Les toits de Paris

Les toits de Paris

 

L’antenne solidement accrochée vibre sous le vent. Le pigeon a tenté de résister mais il a fini par s’envoler. Ses cheveux sont rabattus violemment sur son visage. Une rafale la déstabilise. Elle ne sait plus où elle est. Elle s’arrête, plie les genoux pour retrouver son équilibre et chasse les cheveux de ses yeux. Elle est à la limite de la pente. Un pas de plus et elle tombait. Pour une première sortie sur les toits, elle aurait dû faire attention à la météo. Alors un éclat de tonnerre retentit, blanchit les toits et éclaire soudainement le ciel. Mince un orage ! ça devient dangereux. Il faut qu’elle rebrousse chemin. Un deuxième éclair. Elle comprend l’expression la colère des dieux pour qualifier un orage. C’est très impressionnant. Elle reste là, tétanisée. Puis un troisième éclair et une lumière blanche l’aveugle. Le gris des toits devient vivant.

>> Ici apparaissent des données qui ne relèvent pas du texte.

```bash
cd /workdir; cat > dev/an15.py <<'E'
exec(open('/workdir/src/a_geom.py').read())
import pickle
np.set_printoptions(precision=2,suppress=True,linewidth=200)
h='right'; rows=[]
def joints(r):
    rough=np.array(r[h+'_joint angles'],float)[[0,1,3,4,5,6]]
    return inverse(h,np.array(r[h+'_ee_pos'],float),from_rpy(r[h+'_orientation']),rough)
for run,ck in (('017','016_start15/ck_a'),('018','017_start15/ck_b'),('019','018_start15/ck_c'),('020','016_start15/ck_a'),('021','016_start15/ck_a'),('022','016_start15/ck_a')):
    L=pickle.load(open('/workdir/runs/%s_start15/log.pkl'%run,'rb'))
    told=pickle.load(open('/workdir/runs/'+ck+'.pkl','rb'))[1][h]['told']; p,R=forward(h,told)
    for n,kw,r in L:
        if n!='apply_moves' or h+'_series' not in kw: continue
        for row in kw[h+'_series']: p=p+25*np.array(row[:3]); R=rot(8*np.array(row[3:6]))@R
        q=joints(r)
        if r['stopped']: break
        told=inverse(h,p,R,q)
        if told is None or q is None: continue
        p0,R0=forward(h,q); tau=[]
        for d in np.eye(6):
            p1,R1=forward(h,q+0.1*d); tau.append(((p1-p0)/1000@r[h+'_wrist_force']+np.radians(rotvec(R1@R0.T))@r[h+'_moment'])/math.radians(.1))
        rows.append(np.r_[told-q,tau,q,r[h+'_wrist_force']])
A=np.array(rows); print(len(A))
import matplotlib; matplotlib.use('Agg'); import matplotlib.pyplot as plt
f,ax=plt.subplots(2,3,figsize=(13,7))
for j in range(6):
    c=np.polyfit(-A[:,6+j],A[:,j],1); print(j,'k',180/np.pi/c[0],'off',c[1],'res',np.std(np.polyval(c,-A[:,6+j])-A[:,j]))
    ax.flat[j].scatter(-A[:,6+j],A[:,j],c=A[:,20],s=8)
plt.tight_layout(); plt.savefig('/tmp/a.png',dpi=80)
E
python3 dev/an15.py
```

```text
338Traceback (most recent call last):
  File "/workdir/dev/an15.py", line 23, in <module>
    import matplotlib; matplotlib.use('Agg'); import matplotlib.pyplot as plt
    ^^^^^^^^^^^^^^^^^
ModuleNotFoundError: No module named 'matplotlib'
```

Le zinc s’anime et les cheminées en briques rouges s’illuminent, point de couleur au milieu du gris. Vite il faut rentrer. Le vent souffle de plus en plus fort. Elle rebrousse chemina avec difficulté. Il faut qu’elle rentre avant la pluie. Si ça devient glissant, ce sera très dangereux. Elle aperçoit sa fenêtre. Elle est à quelques pas quand un rideau de pluie s’abat sur la ville. Aussitôt ses baskets dérapent. Elle se rattrape à une cheminée. Elle tente d’avancer le pied droit mais c’est impossible. Le pied glisse et le déluge d’eau lui brûle les yeux. Ça devient trop dangereux. Elle doit s’asseoir et attendre. Elle se cale contre la cheminée. L’eau est froide, l’air est froid et maintenant elle grelotte.

La pluie s’apaise enfin, les toits dégoulinent d’eau et le soleil réapparaît. Il faut attendre que ça sèche. Elle enlève ses vêtements et les tord pour ôter l’eau. Elle se rhabille, s’assied de nouveau et porte son regard aux alentours. C’est alors qu’elle avise un tas jaune sur le toit à droite. Ça ressemble à de la paille. Qu’est-ce que ça vient faire sur le toit ? un nid pour les oiseaux. Mais c’est un gros nid. C’est alors qu’elle entend un gloussement. Non, c’est vraiment ça ? et elle voit apparaître une poule. Elle fouille avec énergie le nid de paille noyé par la pluie. La poule caquète furieusement. Elle a l’air de chercher quelque chose. Elle a même l’air désespéré. Elle cherche quoi ? un œuf, un poussin ? et puis que fait cette poule sur un toit. Hortense en a oublié le froid et l’humidité. Son imagination fonctionne à plein. Elle imagine un petit garçon qui a installé sa poule sur le toit. Le soleil frappe de nouveau Paris, réchauffe l’air et sèche les toits. Ils redeviennent praticables. Il faut qu’elle aille voir cette poule. Mais à cet endroit le toit est en pente raide. Après il y a une petite échelle pour monter jusqu’à la poule. Elle décide de glisser lentement sur les fesses en suivant la pente. Mais son jean est mouillé et ça accroche. Finalement elle arrive à l’échelle. La poule a l’air de plus en plus désespéré. Elle se hausse lentement pour ne pas effarer la gallinacée. La paille est éparpillée. C’est alors qu’elle voit plus loin sur le toit, l’œuf. Elle le ramasse délicatement et le pose sous le nez de la poule. Cette dernière se met à caqueter furieusement de joie. Immédiatement elle se met à rassembles les brins de paille pour reconstituer le nid. Hortense ramasse les brins dispersés. Un grand moment de joie après un grand moment de panique.